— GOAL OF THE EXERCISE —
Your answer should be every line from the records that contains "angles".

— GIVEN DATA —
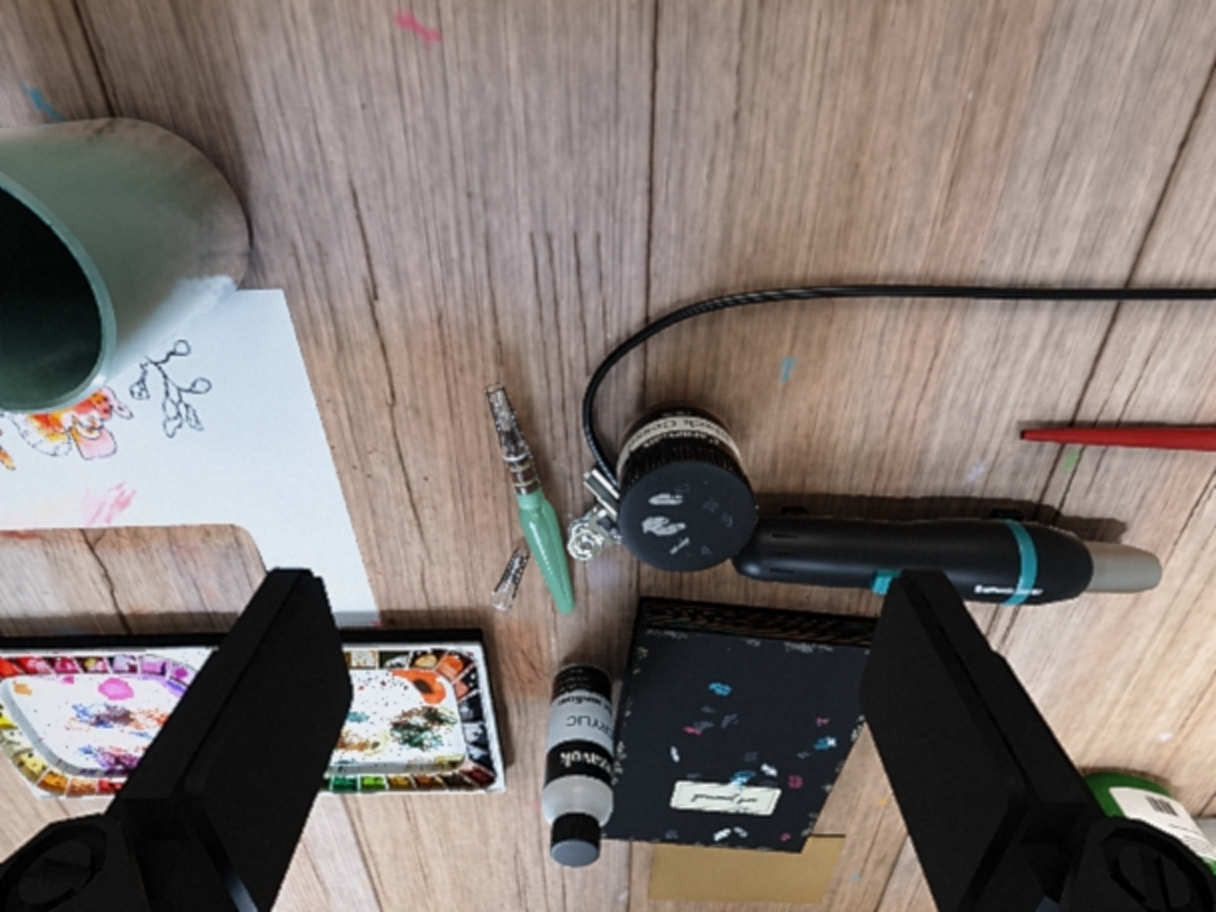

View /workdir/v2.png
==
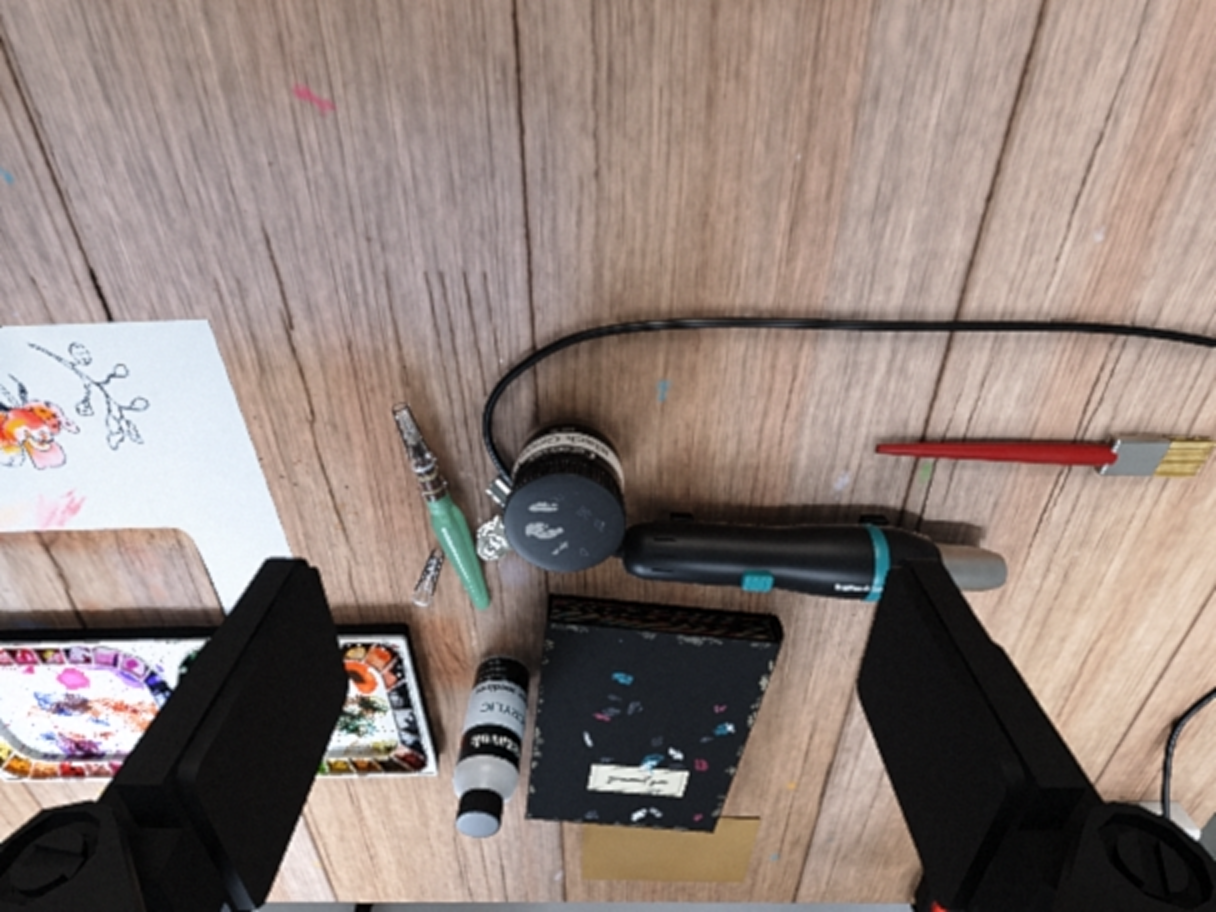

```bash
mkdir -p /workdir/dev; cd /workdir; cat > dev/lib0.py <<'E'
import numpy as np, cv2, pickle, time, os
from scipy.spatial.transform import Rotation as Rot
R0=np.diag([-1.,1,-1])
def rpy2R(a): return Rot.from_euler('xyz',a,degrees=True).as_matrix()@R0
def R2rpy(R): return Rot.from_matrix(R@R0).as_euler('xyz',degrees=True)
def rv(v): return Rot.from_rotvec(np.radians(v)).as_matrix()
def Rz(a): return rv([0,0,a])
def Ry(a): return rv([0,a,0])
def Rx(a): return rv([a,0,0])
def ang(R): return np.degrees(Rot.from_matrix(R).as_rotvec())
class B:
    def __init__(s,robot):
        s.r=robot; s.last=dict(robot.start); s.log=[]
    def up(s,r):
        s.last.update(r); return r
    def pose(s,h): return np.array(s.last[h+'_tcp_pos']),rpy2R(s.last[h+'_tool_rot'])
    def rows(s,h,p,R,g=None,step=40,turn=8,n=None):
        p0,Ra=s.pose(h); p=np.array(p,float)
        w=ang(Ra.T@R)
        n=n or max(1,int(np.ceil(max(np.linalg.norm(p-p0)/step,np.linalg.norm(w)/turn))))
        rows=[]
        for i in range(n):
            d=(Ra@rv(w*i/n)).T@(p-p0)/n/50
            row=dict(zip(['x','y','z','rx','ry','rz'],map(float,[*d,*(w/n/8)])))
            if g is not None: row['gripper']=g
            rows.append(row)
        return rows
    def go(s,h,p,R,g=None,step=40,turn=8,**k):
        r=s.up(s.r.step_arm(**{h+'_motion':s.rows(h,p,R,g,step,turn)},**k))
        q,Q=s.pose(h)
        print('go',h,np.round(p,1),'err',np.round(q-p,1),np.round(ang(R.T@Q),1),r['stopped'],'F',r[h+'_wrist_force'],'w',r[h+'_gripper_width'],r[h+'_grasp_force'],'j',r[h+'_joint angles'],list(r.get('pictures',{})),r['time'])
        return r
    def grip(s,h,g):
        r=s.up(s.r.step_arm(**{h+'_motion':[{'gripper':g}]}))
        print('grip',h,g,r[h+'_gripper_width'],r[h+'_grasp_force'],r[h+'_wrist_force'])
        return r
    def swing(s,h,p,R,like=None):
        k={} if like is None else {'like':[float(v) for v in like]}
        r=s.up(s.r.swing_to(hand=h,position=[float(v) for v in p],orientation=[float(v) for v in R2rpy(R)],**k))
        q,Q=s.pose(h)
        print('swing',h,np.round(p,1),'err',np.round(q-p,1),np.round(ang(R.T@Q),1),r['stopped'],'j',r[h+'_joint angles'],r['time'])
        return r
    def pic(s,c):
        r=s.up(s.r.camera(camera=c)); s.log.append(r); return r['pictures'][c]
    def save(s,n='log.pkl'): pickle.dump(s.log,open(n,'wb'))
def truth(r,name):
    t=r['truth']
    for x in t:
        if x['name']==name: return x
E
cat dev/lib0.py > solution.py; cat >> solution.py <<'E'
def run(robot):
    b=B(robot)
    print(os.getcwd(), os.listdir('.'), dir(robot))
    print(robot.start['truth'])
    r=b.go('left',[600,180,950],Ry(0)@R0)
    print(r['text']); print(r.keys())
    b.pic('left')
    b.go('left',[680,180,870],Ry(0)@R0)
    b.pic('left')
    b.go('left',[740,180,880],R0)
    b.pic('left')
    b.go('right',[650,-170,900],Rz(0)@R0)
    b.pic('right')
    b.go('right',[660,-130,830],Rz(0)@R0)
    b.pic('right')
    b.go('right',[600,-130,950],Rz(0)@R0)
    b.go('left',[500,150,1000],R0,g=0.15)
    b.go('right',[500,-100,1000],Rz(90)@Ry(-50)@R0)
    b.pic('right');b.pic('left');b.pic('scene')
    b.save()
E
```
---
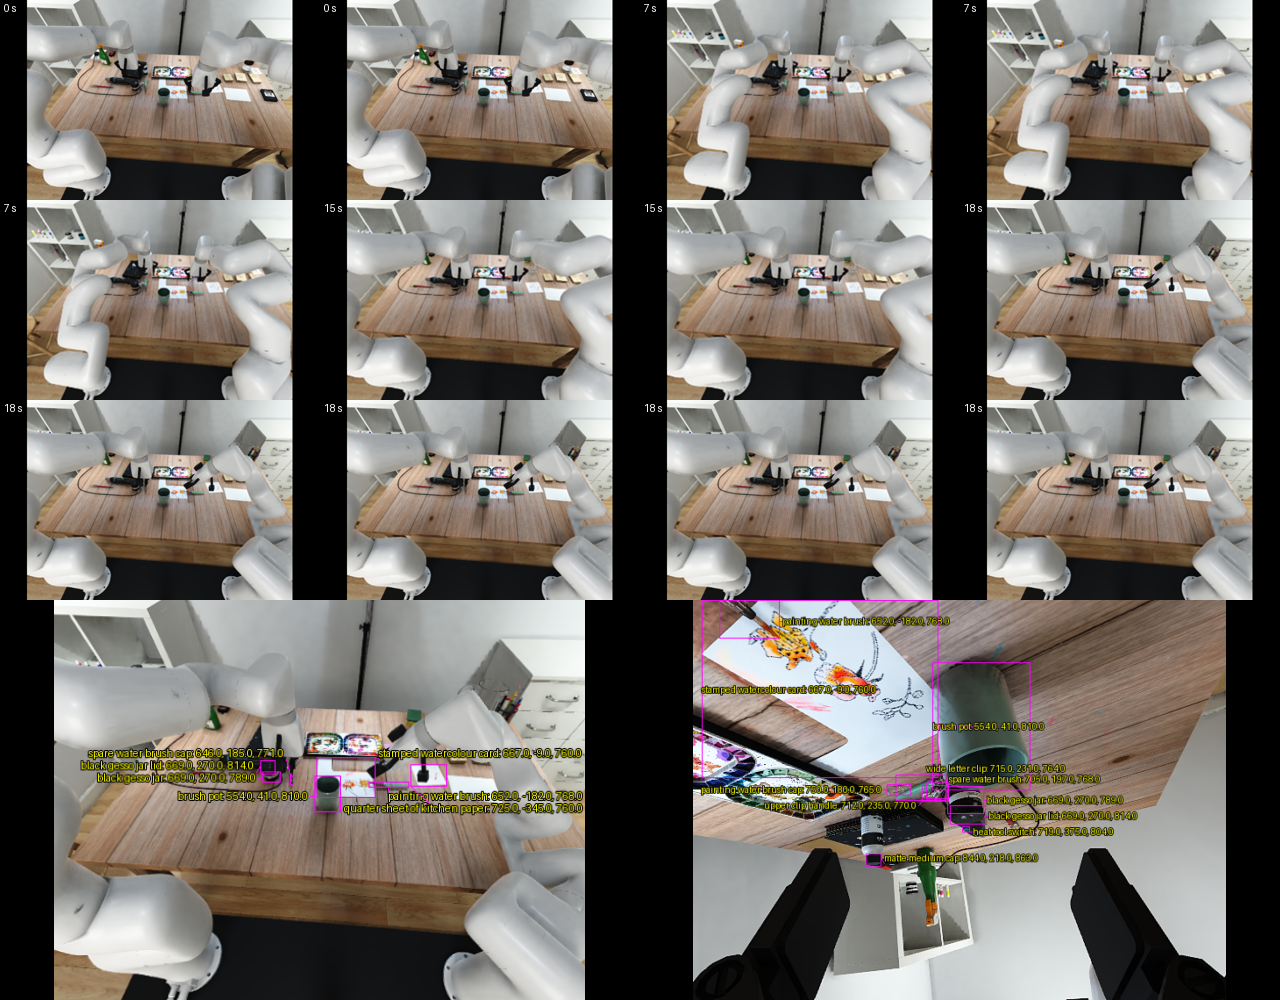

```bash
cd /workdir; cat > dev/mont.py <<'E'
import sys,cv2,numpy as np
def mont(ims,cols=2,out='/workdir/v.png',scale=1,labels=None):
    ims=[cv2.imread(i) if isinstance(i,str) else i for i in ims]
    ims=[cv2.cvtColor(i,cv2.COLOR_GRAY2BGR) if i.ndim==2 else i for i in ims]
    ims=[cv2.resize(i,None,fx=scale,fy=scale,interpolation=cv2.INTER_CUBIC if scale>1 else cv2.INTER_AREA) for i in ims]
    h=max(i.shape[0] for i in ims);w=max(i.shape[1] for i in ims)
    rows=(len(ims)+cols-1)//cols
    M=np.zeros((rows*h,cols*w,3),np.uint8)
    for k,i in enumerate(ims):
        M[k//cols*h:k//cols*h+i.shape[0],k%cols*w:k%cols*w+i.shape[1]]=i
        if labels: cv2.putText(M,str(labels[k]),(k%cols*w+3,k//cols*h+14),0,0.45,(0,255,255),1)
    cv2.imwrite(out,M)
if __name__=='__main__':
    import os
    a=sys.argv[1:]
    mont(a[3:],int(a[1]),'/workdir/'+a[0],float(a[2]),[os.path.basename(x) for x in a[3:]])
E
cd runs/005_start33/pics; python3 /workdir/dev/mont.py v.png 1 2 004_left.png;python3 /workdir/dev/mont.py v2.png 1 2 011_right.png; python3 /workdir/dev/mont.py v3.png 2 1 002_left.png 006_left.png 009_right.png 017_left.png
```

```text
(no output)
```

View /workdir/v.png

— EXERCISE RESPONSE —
        print('go',h,np.round(p,1),'err',np.round(q-p,1),np.round(ang(R.T@Q),1),r['stopped'],'F',r[h+'_wrist_force'],'w',r[h+'_gripper_width'],r[h+'_grasp_force'],'j',r[h+'_joint angles'],list(r.get('pictures',{})),r['time'])
        print('swing',h,np.round(p,1),'err',np.round(q-p,1),np.round(ang(R.T@Q),1),r['stopped'],'j',r[h+'_joint angles'],r['time'])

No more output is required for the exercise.